The children are trained from their infancy to the independence, toil, and cunning, which will make them distinguished thieves and freebooters. The profession of robbery is considered honourable, and the term robber is one of the most flattering distinctions that can be conferred on their youth. They are at the same time indoctrinated in the Wahaby religion, which our author calls the Puritanism of Islam; the ceremonies of which the Bedouins strictly observe; reciting the daily prayer, and observing the fast of Ramazan with due austerity. They dare not touch swine, blood, or corpses. Each

family usually sacrifices a camel or seven sheep, for each adult person of their number who has died during the year.

With respect to the peculiarities of the creed of this new sect of Mohammedism, Burckhardt was not able to procure full information, but has collected a hundred and fifty pages of 'materials for its history.' It was introduced among the Aenezes about thirty years ago, from the Wahaby Arabs, who take their name from Abd el Wahab, who, under the impression that the true Moslem faith had become corrupted, undertook, towards the end of the last century, to restore its pristine purity. Saoud was his first convert, married his daughter, and became the political chief of the new sect. After the manner of the great Prophet, they raised an army to correct the theological errors of his backslidden disciples, and their orthodox arms spread dismay in Arabia. The aberrations charged upon Mohammedans were principally these: that they offered veneration, almost divine, to the prophet and to many saints; invoking them, and paying sacred honours at their tombs. The graves of many sheikhs had been covered with small oratories, in which the Mussulmans assembled, and at length offered sacrifices in honour of the dead, as saints. The Wahabys made these buildings the first objects of destruction in their progress, crying out whilst thus engaged, "God have mercy upon those who destroyed, and none upon those who built them!" Even the tomb of Mohammed himself, at Medina, was attacked, but its solid structure defied the efforts of the soldiers. The Wahabys charged their apostate brethren with a Pharisaic punctuality in prayer, purifications, and fastings, whilst they neglected the poor, indulged in forbidden pleasures, disregarded the administration of justice, were too lenient to infidels, indulged in inebriating drink and lewdness, and departed grossly from the pure morals required by their religion. Wahab did not pretend to add to, or alter, any of the principles of Islam, but was resolutely bent on effecting a return to the strict requisitions of the Koran and the Sunne.

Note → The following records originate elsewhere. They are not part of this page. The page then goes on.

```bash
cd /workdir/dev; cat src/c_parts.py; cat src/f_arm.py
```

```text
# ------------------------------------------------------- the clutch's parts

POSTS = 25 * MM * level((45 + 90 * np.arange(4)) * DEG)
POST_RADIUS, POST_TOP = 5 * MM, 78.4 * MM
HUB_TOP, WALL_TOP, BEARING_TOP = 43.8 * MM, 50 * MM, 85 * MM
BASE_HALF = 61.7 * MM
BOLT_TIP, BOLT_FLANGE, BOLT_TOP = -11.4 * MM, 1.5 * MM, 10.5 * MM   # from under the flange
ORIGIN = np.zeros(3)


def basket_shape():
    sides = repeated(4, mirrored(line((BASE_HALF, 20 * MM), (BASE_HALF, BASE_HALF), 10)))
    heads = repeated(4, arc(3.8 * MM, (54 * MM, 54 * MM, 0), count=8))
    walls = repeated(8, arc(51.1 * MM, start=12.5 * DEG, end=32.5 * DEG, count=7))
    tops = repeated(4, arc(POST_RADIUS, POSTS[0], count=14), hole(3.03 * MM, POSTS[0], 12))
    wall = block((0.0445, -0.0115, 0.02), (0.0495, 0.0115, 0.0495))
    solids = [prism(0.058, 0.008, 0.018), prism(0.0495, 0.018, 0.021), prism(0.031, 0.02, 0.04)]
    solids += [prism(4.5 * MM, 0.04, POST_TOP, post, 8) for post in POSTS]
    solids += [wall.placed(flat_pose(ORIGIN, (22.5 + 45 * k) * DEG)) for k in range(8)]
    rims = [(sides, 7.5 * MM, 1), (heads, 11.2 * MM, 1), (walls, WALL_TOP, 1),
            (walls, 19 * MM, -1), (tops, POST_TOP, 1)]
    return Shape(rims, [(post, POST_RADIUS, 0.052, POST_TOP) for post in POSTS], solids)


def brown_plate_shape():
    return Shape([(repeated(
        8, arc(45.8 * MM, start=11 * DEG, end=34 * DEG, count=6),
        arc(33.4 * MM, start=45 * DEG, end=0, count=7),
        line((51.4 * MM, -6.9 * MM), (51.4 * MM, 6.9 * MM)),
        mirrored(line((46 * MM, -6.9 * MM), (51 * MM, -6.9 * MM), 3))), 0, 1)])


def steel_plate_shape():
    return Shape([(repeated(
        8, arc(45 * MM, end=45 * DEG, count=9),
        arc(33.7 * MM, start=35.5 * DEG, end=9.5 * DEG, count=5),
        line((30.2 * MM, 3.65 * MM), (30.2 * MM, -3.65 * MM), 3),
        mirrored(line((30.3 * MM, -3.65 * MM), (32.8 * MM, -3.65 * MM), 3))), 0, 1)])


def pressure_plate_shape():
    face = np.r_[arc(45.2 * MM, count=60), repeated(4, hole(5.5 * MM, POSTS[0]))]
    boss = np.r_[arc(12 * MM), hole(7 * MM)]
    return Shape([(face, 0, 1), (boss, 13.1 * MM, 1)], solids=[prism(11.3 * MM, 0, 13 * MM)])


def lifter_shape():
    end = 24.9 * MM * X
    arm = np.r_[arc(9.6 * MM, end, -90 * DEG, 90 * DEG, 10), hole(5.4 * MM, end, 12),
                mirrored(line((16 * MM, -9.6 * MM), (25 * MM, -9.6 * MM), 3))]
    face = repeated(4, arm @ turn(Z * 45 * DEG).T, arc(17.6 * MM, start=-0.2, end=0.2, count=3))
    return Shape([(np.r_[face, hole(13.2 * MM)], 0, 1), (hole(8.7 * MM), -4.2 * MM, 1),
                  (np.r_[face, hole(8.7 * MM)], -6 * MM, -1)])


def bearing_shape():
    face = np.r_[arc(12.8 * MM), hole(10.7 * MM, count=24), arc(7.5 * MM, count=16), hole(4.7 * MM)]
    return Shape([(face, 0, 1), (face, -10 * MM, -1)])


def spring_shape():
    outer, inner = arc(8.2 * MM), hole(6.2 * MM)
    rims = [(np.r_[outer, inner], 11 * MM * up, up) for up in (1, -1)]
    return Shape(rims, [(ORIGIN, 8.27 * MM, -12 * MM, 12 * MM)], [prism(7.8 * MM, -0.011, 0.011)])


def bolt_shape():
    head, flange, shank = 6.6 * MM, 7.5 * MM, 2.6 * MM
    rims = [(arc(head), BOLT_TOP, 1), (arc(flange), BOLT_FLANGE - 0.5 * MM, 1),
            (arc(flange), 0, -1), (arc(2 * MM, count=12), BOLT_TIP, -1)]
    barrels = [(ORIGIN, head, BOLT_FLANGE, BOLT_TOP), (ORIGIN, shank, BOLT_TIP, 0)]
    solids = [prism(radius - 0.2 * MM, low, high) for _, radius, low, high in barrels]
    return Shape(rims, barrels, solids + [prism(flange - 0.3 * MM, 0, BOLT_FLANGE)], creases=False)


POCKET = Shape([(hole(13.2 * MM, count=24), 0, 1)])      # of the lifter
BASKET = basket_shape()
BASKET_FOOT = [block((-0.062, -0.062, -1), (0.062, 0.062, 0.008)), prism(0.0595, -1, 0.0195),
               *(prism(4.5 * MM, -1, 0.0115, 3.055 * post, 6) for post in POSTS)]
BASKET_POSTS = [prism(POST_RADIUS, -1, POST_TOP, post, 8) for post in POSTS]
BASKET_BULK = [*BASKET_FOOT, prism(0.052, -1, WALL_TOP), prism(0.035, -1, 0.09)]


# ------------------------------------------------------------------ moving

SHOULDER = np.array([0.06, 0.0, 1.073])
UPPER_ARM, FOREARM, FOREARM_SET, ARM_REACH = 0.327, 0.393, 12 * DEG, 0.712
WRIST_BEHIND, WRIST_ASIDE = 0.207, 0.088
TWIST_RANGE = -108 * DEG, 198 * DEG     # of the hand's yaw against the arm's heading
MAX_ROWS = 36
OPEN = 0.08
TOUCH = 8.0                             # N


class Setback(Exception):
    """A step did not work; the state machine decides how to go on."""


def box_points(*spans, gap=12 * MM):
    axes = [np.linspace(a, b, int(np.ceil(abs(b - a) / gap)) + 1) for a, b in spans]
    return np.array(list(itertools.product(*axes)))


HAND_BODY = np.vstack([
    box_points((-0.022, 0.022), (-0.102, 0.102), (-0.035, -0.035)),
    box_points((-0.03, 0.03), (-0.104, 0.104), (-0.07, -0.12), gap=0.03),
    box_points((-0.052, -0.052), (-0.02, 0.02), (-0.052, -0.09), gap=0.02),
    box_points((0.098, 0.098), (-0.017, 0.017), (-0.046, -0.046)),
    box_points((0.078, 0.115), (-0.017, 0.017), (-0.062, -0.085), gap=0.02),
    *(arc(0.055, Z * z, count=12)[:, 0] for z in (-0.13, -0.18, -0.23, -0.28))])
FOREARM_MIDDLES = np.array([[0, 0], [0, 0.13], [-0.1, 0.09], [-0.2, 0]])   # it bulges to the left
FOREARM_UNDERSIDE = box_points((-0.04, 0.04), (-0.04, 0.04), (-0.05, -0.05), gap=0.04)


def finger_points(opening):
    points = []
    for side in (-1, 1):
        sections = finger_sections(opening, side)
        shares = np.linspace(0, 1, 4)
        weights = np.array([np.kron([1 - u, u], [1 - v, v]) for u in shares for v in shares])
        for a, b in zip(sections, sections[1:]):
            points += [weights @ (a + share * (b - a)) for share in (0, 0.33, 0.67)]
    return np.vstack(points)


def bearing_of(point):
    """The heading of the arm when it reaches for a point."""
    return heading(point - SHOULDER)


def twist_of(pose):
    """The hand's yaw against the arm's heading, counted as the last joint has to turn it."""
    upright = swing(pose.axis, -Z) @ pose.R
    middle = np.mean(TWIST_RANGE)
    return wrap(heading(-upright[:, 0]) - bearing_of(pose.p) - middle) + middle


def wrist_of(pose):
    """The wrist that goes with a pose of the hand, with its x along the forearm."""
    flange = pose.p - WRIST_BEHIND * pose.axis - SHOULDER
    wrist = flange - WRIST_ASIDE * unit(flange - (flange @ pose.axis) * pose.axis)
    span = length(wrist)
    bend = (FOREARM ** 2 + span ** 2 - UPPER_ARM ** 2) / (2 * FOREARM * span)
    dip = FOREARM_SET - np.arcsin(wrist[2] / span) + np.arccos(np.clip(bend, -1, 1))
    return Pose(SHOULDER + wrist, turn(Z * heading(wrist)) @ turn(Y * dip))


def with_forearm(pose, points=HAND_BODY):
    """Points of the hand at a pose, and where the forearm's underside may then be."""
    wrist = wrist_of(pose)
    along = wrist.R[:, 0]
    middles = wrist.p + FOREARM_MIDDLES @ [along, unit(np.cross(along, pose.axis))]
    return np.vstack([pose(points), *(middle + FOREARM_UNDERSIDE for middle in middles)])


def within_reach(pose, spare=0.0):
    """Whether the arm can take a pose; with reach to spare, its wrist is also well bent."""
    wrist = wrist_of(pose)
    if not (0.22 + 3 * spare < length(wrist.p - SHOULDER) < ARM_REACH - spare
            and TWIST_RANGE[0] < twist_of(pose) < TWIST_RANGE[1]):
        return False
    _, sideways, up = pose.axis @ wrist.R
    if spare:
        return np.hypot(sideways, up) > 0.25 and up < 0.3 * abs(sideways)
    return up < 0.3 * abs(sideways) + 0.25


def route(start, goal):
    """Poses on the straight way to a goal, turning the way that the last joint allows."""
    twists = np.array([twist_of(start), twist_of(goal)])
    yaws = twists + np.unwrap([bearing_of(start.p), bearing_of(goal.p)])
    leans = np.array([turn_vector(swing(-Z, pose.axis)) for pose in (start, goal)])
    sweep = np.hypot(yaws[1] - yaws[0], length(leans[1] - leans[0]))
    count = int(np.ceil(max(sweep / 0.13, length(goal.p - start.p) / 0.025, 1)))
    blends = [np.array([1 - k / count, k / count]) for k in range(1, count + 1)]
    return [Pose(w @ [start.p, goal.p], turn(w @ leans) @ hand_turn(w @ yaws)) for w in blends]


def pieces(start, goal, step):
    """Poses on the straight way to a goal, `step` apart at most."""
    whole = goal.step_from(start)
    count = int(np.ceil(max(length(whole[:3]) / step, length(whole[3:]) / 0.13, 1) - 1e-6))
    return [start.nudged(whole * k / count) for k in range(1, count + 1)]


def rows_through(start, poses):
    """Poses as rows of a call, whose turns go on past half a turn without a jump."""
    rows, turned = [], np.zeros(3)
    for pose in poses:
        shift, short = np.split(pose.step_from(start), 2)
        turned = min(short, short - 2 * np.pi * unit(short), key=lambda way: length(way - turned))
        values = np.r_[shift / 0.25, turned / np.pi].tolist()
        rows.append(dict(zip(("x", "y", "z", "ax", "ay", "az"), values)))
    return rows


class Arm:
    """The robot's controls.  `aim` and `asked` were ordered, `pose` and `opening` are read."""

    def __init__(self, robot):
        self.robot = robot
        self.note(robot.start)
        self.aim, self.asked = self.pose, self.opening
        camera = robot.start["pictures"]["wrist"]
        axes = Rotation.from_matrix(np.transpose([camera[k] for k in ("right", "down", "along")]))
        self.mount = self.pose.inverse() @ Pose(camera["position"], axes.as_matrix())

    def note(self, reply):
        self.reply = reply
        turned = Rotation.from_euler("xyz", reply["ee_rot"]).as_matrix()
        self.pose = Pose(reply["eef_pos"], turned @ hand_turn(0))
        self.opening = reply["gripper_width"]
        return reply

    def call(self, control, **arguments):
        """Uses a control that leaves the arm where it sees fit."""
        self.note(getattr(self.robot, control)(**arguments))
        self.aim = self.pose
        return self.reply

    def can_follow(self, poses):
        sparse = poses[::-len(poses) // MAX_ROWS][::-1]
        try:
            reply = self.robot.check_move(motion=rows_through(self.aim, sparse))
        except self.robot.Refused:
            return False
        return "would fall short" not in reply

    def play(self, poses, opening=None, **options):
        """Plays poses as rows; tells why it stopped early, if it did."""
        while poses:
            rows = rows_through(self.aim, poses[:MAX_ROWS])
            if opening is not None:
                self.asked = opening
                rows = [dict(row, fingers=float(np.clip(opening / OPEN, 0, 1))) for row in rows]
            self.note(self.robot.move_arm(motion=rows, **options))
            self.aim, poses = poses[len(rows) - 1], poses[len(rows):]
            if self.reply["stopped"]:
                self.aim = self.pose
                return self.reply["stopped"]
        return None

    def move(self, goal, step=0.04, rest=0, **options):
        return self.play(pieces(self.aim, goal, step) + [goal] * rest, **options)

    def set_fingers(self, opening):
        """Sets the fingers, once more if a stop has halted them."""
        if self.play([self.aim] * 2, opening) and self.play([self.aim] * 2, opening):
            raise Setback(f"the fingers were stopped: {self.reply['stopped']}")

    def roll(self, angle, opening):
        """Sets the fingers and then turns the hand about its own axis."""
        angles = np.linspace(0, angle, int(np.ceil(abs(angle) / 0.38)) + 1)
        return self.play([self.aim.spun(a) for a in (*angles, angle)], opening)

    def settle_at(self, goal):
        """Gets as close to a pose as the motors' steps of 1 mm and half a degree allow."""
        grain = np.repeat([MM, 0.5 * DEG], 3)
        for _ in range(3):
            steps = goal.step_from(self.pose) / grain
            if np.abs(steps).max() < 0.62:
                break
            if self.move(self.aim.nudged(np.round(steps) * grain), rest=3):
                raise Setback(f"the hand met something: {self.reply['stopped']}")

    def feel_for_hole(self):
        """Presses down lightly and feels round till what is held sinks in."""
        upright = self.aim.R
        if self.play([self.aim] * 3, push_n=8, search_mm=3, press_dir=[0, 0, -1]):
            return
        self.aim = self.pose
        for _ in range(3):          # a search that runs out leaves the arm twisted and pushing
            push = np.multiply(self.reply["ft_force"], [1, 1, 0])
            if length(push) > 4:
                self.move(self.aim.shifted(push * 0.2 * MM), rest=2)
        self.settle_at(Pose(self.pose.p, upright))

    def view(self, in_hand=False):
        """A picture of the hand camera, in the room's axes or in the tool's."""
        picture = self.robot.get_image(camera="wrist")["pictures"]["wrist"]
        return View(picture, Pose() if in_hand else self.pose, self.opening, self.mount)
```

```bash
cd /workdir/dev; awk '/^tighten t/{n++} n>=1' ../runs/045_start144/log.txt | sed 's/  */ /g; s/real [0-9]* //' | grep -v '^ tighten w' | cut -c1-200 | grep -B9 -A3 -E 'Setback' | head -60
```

Fanaticism is the same in Arabia as in America. The followers of Wahab went on in their zeal of reformation, until they found mortal heresy in the most insignificant innovations. Their zeal was directed against the smoking of tobacco, and the wearing of rich clothing: the former practice being disapproved of by the olemas-the "Fathers" of Moslem-and the latter contravening the sumptuary precepts of the prophet himself.